18 Jan. 1876-14 Dec. 1940

by Matthew M. Peek, State Archives of North Carolina, 2015

James William Alston served in the U.S. Army during both the Spanish-American War and World War I. He was one of the first officers to be trained at the newly created African American officer's training school created at Fort Dodge, Iowa in the spring of 1917 and served as a First Lieutenant in the Army's 372nd Infantry, an all-black regiment, during World War I.

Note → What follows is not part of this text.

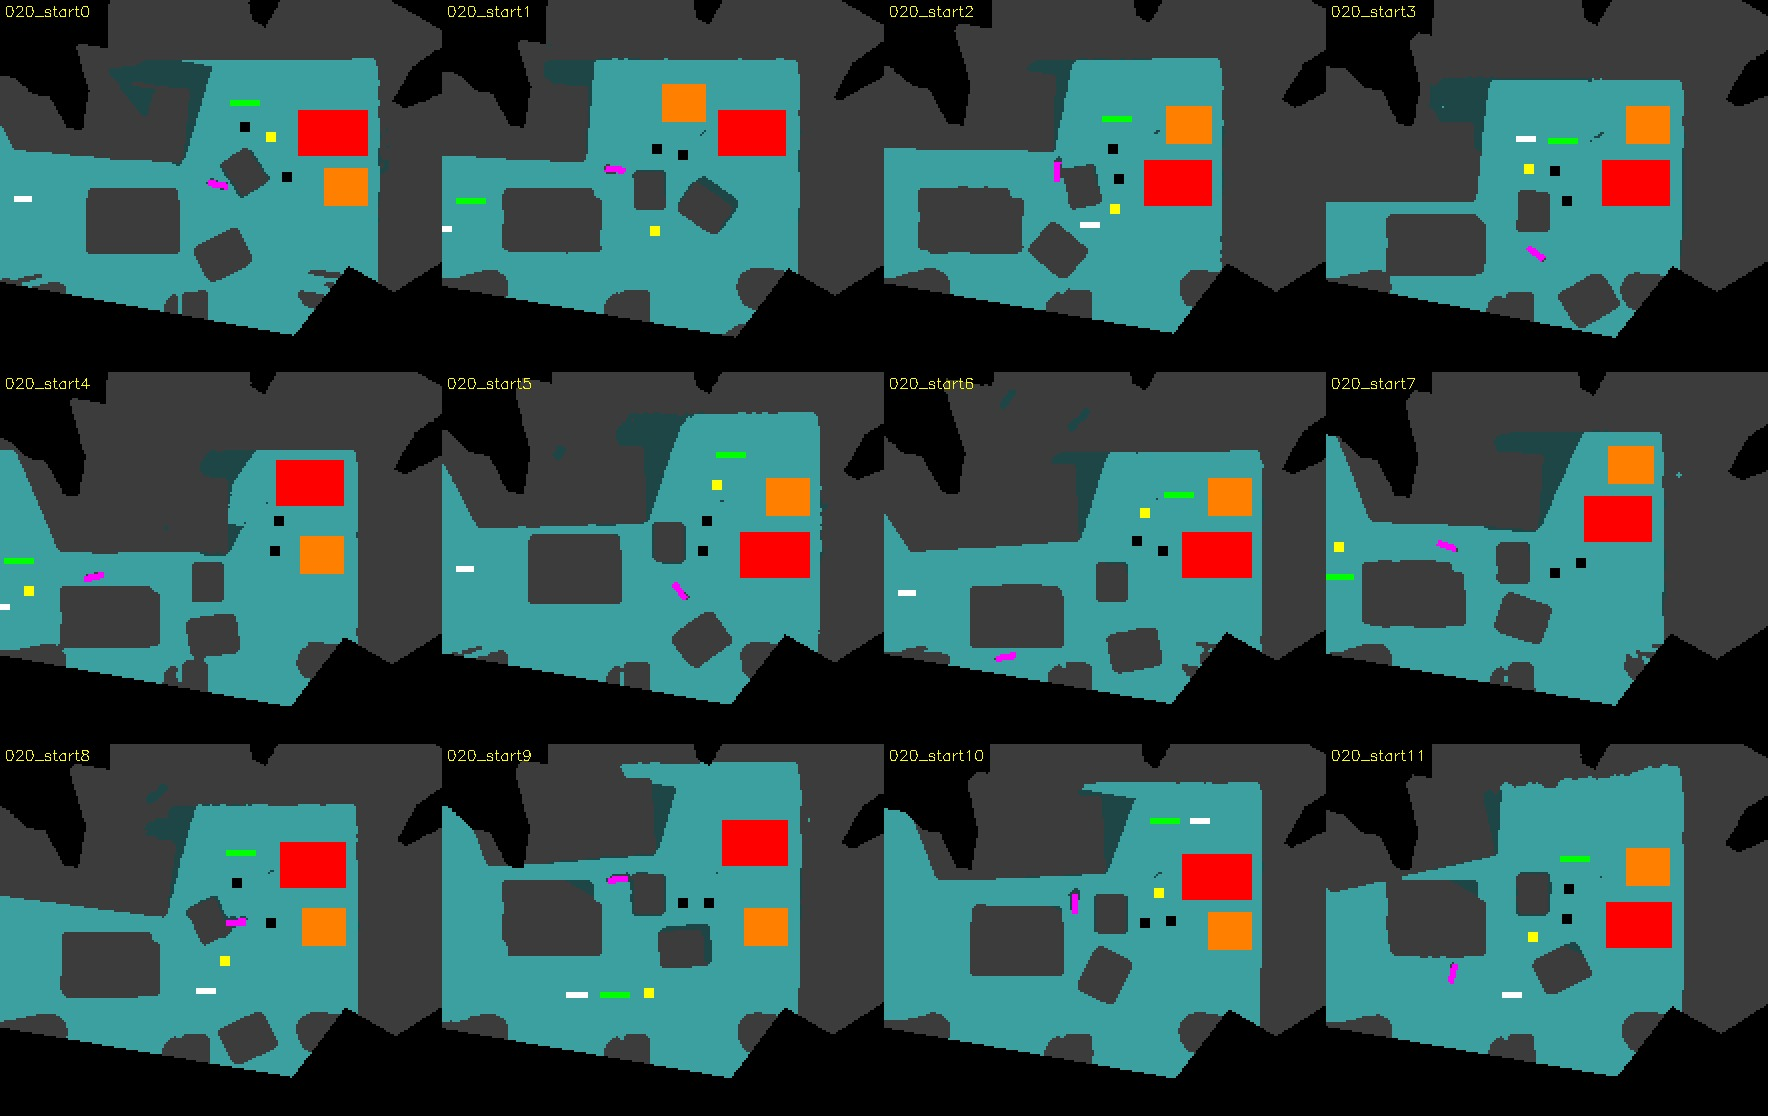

Excerpt of letter from James Alston to H. H. Brimley, dated October 6, 1918. From the collection of the State Archives of North Carolina.James William Alston was born in Wake County, North Carolina, on January 16, 1876. He attended common school for two years, followed by two years in a normal school. Alston would attend the historically-black school St. Augustine’s School in Raleigh, North Carolina, but he did not graduate from that institution. When the Spanish-American War broke out, Alston enlisted in the U.S. Army. Alston served with the 48th Volunteer Infantry, U.S. Army, from October 1898 to June 1901. Around 1907, Alston went to work for the North Carolina Department of Agriculture as a janitor and messenger. The Department of Agriculture housed in the early 1900s the State Museum (present-day North Carolina Museum of Natural Sciences), to which Alston was assigned, working for $480 a year. When Alston was posted to Europe in World War I, he would exchange letters with Herbert Brimley, then director of the State Museum.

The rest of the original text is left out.